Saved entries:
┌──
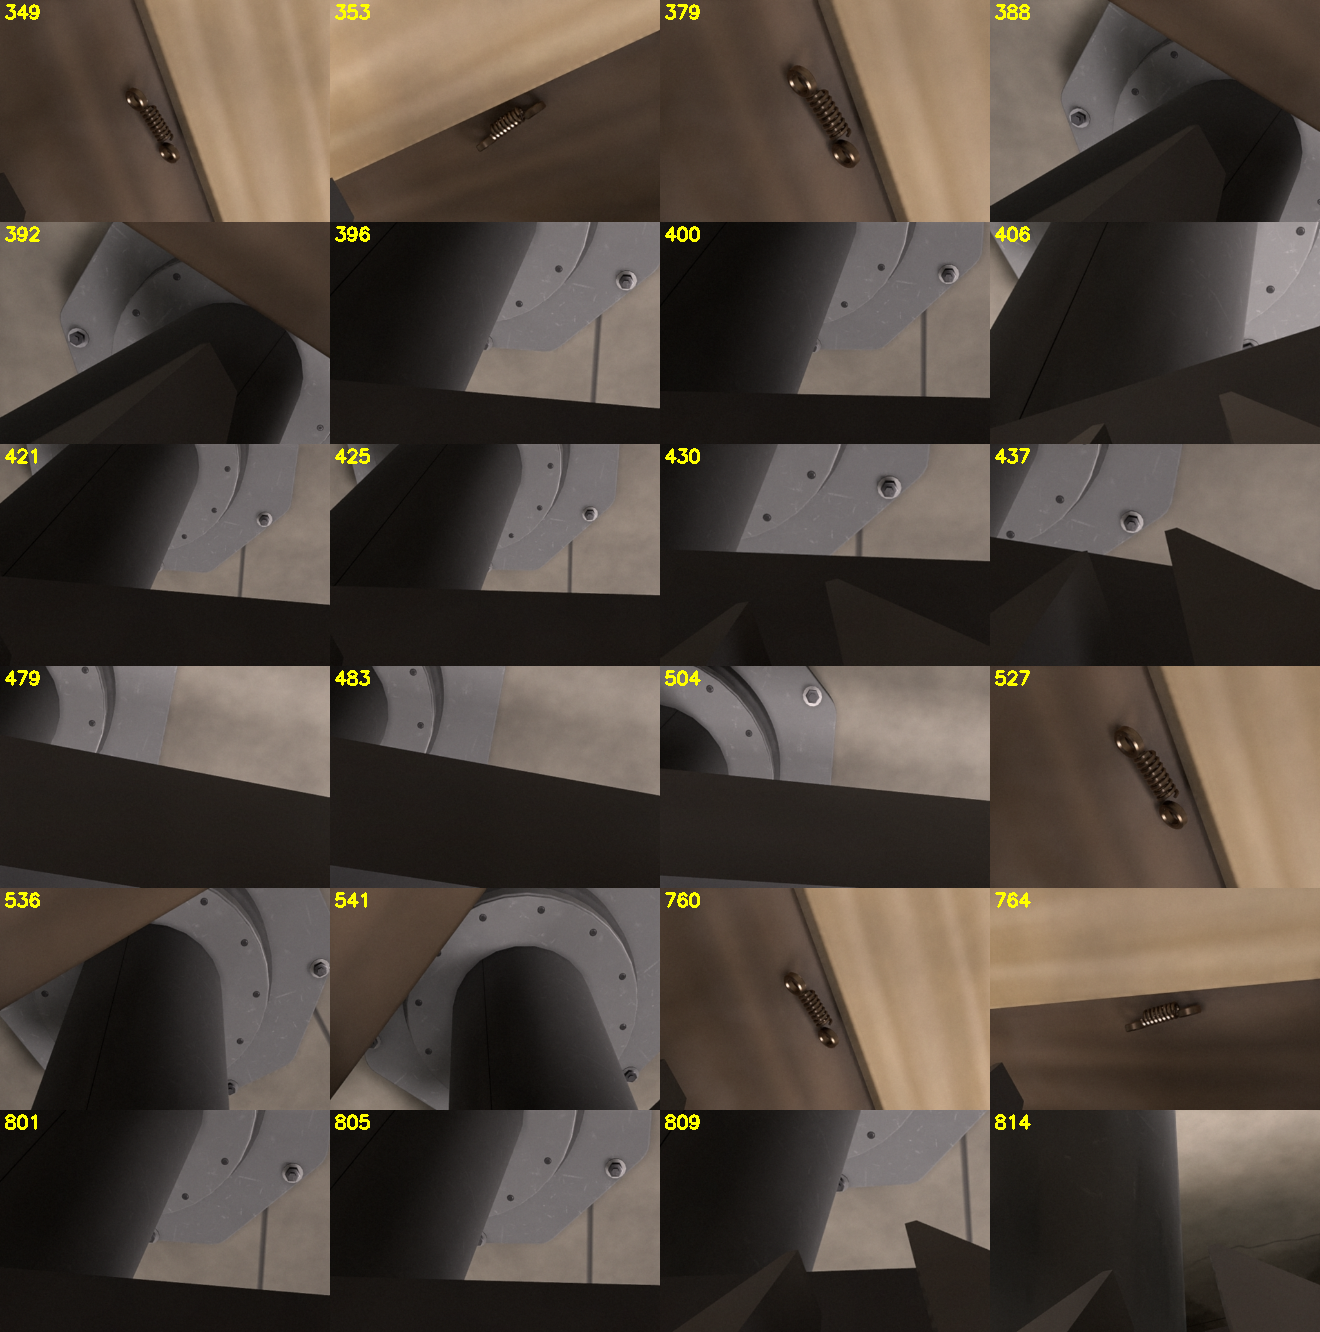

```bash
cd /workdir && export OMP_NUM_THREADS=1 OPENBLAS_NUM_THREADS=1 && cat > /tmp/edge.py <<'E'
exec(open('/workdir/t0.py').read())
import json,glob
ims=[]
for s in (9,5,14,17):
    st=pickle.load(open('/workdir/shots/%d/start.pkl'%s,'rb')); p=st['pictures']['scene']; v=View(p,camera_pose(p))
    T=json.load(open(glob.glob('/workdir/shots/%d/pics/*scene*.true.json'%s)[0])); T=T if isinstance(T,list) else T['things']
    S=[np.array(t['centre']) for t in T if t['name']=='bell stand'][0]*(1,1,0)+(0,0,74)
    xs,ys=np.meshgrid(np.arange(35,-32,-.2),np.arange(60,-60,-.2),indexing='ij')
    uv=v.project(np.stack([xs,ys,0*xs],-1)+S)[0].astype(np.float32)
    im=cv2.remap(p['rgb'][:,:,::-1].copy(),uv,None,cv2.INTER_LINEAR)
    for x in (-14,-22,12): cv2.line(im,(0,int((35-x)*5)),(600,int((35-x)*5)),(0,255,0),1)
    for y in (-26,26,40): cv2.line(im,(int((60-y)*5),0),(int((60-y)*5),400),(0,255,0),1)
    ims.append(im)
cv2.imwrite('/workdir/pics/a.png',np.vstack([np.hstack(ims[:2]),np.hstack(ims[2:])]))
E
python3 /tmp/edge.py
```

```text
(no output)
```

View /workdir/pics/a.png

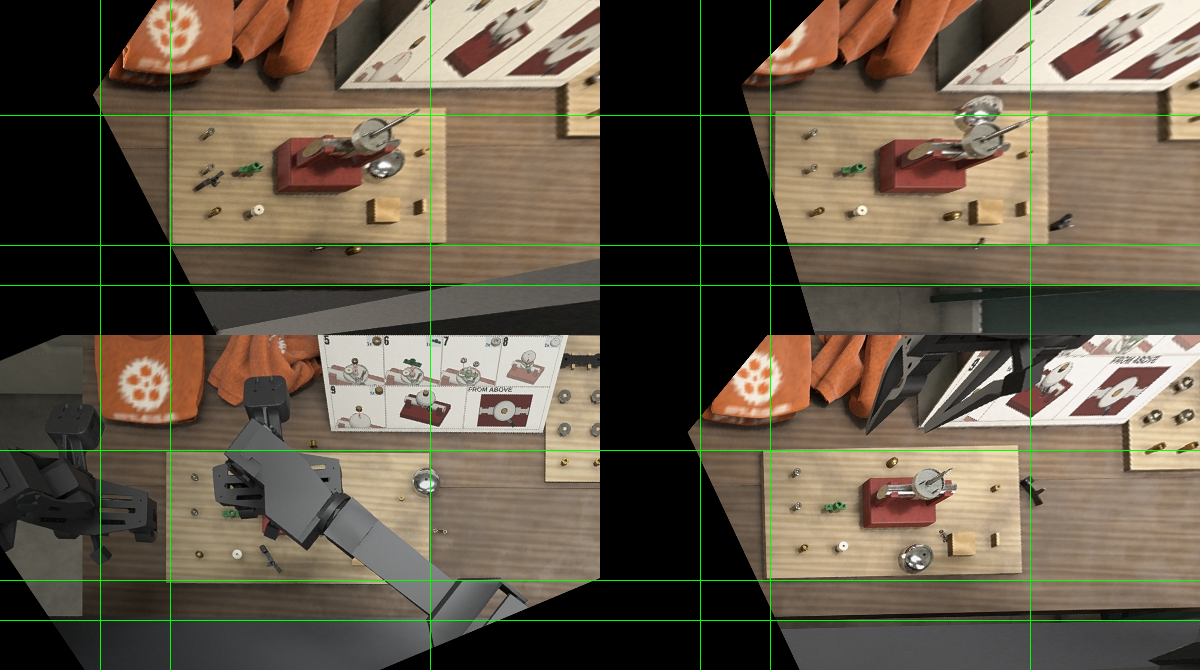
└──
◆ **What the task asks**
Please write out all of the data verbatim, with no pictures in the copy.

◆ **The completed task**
```bash
cd /workdir && export OMP_NUM_THREADS=1 OPENBLAS_NUM_THREADS=1 && cat > /tmp/edge.py <<'E'
exec(open('/workdir/t0.py').read())
import json,glob
ims=[]
for s in (9,5,14,17):
    st=pickle.load(open('/workdir/shots/%d/start.pkl'%s,'rb')); p=st['pictures']['scene']; v=View(p,camera_pose(p))
    T=json.load(open(glob.glob('/workdir/shots/%d/pics/*scene*.true.json'%s)[0])); T=T if isinstance(T,list) else T['things']
    S=[np.array(t['centre']) for t in T if t['name']=='bell stand'][0]*(1,1,0)+(0,0,74)
    xs,ys=np.meshgrid(np.arange(35,-32,-.2),np.arange(60,-60,-.2),indexing='ij')
    uv=v.project(np.stack([xs,ys,0*xs],-1)+S)[0].astype(np.float32)
    im=cv2.remap(p['rgb'][:,:,::-1].copy(),uv,None,cv2.INTER_LINEAR)
    for x in (-14,-22,12): cv2.line(im,(0,int((35-x)*5)),(600,int((35-x)*5)),(0,255,0),1)
    for y in (-26,26,40): cv2.line(im,(int((60-y)*5),0),(int((60-y)*5),400),(0,255,0),1)
    ims.append(im)
cv2.imwrite('/workdir/pics/a.png',np.vstack([np.hstack(ims[:2]),np.hstack(ims[2:])]))
E
python3 /tmp/edge.py
```

```text
(no output)
```

View /workdir/pics/a.png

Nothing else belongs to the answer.